Pero da miedo la vida. La gente tiembla de miedo cuando la siente pegada al asfalto. O tumbada sobre el Templo Mayor, al lado de un tlatoani.

En los días de lluvia, la gente odia con más fuerza a la ciudad. El transporte se paraliza, se escuchan gritos como mordidos por el viento. Nadie comparte su paraguas, nadie mira si la anciana logró levantarse de la silla donde pasa los días contando su historia en silencio. Su llegada a la ciudad, sus amoríos, sus hijos perdidos en alguna vecindad sin luz. Pero nadie la escucha, porque si la escuchan enloquecen. A mí me sucedió la tarde en que decidí sentarme un rato a su lado. Tomé nota de cada una de sus frases. De sus palabras antiguas, nuevas para mi, palabras repletas de sensaciones frescas.

Voy a escribir un día de estos la voz de la mujer que decidió pasar sus últimos años sentada en una pequeña silla de madera, a un costado de la catedral. Si fuera poeta escribiría el poema de la raíz de nopal que vende a los que creen en los dones de la tierra. La raíz de nopal en té con miel de abeja y canela, me dijo al oído, cura los males del alma.

El alma se muda, como se muda el cuerpo. Y la palabra muda.

Como no soy poeta, voy a pedirle a alguien que escriba también un poema sobre los habitantes de la ciudad de México. Un poema que explique los ojos aterrados de las mujeres que entran a la muerte cada noche. O los ojos enrojecidos de los niños, las espaldas encorvadas de sus madres, los pies descalzos. Que describa también a las otras ciudades. Las decenas de ciudades que hay en la ciudad de México. Las diferentes barrancas, las lomas tan distintas, las tiendas en inglés, los verbos en náhuatl, los sonidos.

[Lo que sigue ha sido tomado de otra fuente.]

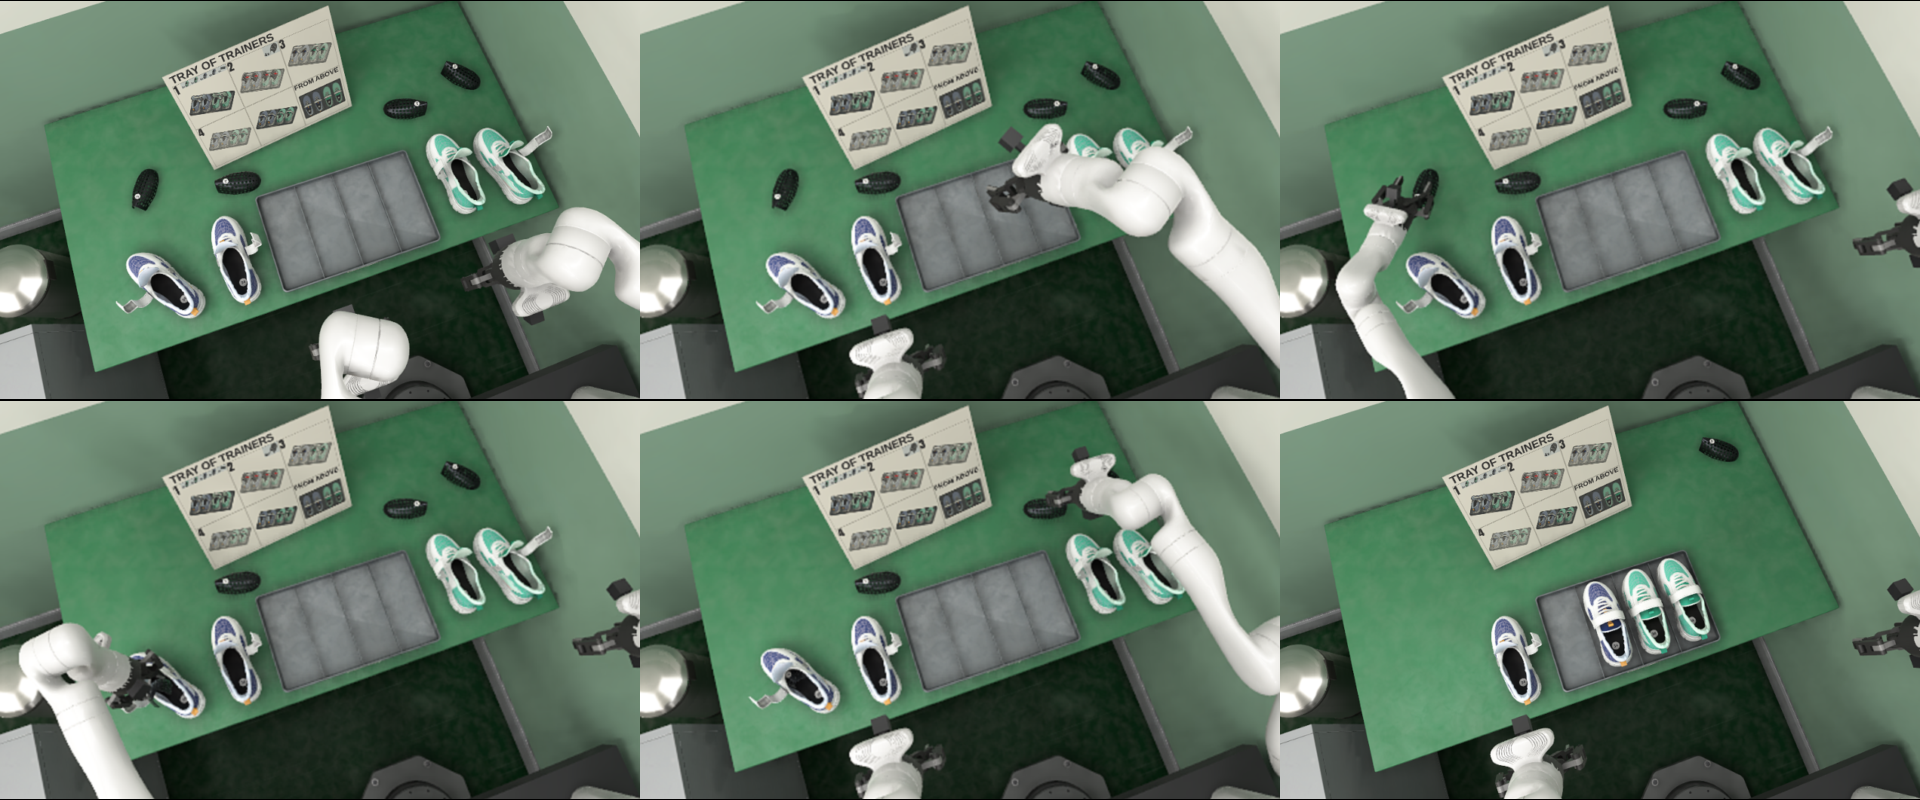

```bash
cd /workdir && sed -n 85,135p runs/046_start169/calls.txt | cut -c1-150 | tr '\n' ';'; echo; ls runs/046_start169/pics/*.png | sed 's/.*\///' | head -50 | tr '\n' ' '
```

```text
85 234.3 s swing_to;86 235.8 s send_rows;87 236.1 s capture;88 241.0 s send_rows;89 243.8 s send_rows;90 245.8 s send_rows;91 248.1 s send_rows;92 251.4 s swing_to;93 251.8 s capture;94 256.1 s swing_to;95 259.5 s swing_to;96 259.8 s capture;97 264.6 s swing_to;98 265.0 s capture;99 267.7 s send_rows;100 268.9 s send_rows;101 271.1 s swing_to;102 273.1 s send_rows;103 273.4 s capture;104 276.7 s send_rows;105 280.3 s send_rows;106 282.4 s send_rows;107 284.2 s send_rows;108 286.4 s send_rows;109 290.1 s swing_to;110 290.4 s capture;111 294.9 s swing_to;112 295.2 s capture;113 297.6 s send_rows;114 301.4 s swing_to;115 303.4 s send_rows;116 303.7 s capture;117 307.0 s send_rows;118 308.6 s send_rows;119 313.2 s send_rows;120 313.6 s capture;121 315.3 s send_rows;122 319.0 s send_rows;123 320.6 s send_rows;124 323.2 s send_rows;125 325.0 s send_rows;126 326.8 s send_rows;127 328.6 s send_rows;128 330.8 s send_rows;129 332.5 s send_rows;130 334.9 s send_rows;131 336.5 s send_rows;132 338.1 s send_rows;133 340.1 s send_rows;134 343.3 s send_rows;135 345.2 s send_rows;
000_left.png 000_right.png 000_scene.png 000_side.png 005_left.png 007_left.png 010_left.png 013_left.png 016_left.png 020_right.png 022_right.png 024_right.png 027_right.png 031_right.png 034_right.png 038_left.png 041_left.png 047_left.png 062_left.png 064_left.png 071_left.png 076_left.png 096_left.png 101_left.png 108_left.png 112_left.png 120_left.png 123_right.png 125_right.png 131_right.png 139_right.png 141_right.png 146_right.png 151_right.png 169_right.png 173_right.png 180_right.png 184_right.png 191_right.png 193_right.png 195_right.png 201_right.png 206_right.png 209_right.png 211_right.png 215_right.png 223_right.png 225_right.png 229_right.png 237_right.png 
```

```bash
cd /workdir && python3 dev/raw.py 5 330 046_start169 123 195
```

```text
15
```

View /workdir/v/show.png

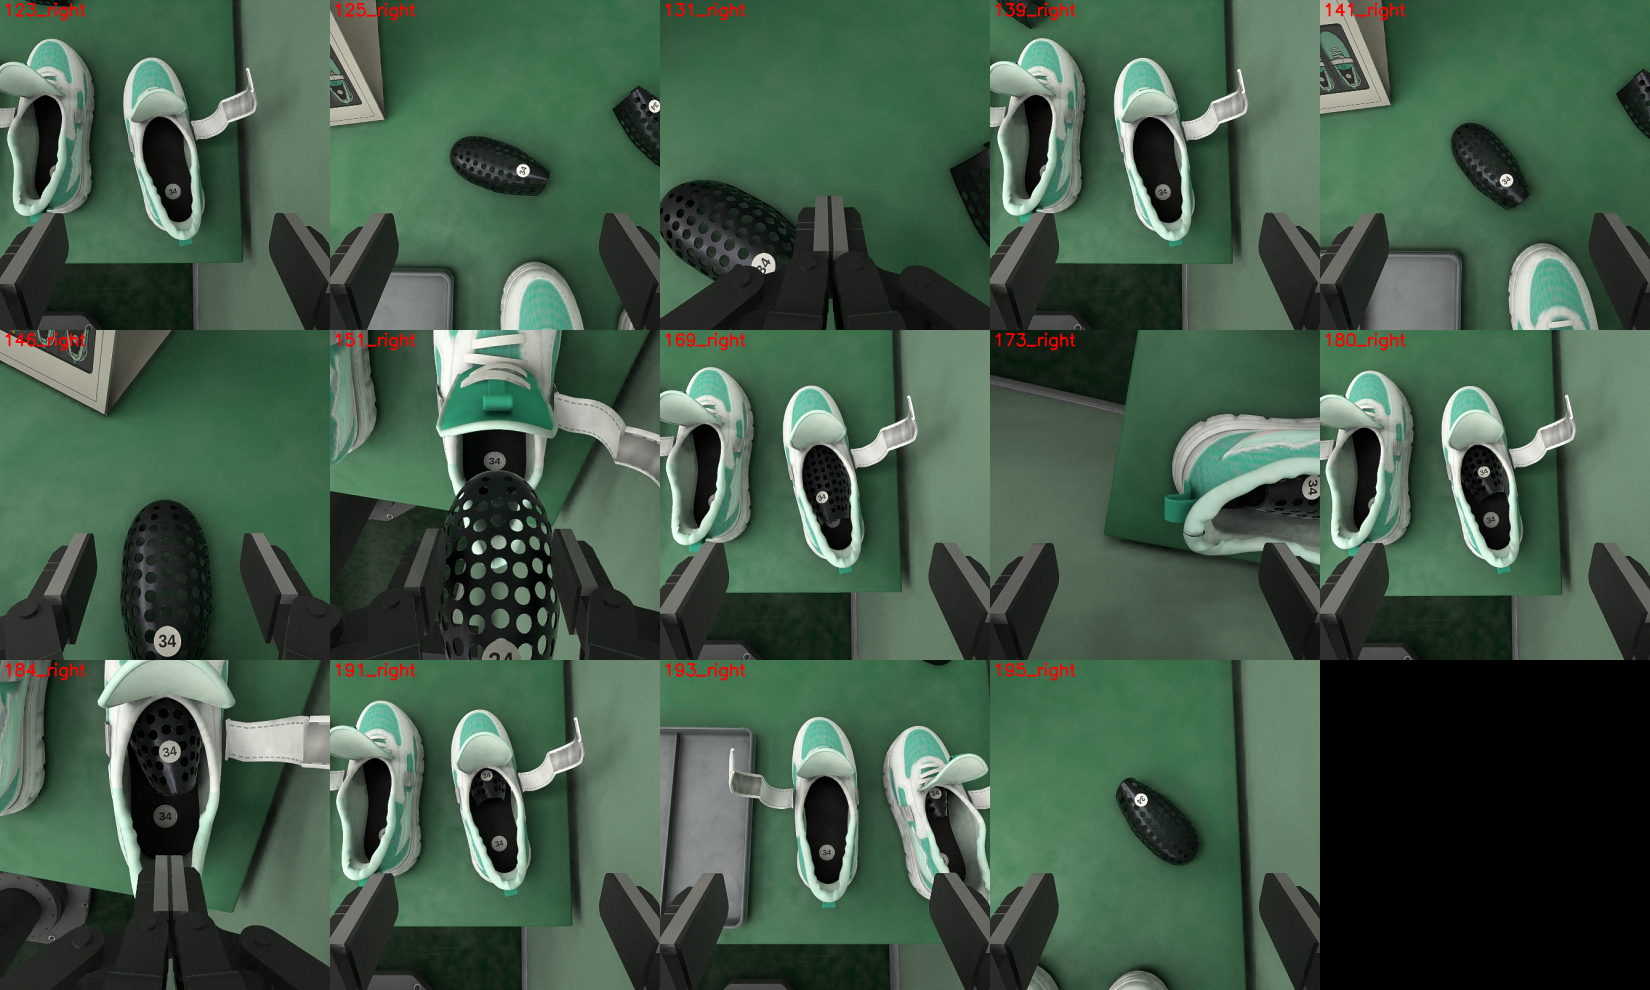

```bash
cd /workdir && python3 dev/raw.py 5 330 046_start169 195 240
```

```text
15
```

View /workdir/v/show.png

Si alguien escribiera ese poema, entonces quizá la gente miraría, a través de un poema, a su ciudad. Y quizá serían menos los que prefieren encerrarse en una jaula para no sentir la vida. Para no mirar los pies descalzos, para no sentir el vértigo, para no escuchar los latidos de una ciudad que mata y muere y nace y resucita. Para que nadie les cuente que están muertos.

La anciana de la silla cuenta el miedo. El miedo que lleva la gente en las manos. Lo va contando uno a uno durante toda la mañana y si no llueve, también lo cuenta por la tarde. Ha llegado a contar seis veces mil el mismo día. Se entretiene me dice y yo le pregunto quién inventó el miedo. A quién se le ocurrió semejante torpeza, tamaño horror. Aunque hay quien puede evitarlo, comenta, y yo pienso en los que saben mirar.

Nadie enseña a mirar. Ninguna maestra ofrece impartir la materia. La materia de mirar.

Tengo una amiga española que sabe mirar. Cuando conoció la ciudad de México lloró. La llevé al Mercado de Sonora y lloró con la gente que le tendió la mirada. Después preguntó una y mil preguntas sobre los chamanes. Se comió un elote verde con limón y sal, se compró una bolsa tejida de plástico, se llevó a su casa un jabón atrapa novios y se trepó a un camión que la llevó desde el mercado al Zócalo. Mi amiga española no tuvo miedo. A pesar de las advertencias que le hicieron. No tomes taxis en las calles, no hables con nadie, olvídate del Metro, deja todo en el hotel, le estuvieron diciendo otros españoles que han viajado a la ciudad. Pero no hizo caso. Se atrevió a hablarles a los danzantes del Zócalo, a la señora que pasa los últimos años de su vida sentada en una silla de madera contando su historia y a los miedos que siente en la gente. Los miedos que nos cercenan los sentidos. Y nos obligan a correr.

La gente casi siempre tiene prisa. No alcanza el tiempo. No alcanza la vida para hacer lo que uno quiso un día hacer y no lo hizo. Menos para voltear a mirar lo que no se miró al pasar frente a una mujer que vive sentada en una silla de madera vendiendo remedios para curar el alma. El alma que muda, como el cuerpo y como la palabra muda.

Algunas madrugadas el alma abandona la ruta. Y decide andar otro camino. Sin ningún aviso previo, sin consultas, sin tomar en cuenta las consecuencias, decide por nosotros y nos devuelve las ganas de sentir. Pero en la ciudad no hay tiempo para nada, eso dice la gente, casi toda. No hay tiempo para sentir, pero de vez en cuando el alma abandona la vía rápida y nos ofrece una barca para navegar sin puerto. Aunque casi nadie acepta la oferta, porque de aceptarla, se corre el riesgo de sentir la vida recorrer los nudos que le hemos hecho a nuestras venas. Se corre el riesgo de mirar. Y cuando alguien sabe mirar, puede llorar el llanto de haber perdido tanto tiempo luchando por conquistar un lago seco en una ciudad que hace tiempo se muere de sed. Una sed de mujer, sed sin olvido. Igual a la sed que hoy tengo y que intentaré calmar con agua de raíz de nopal, una pizca de canela y miel de abeja.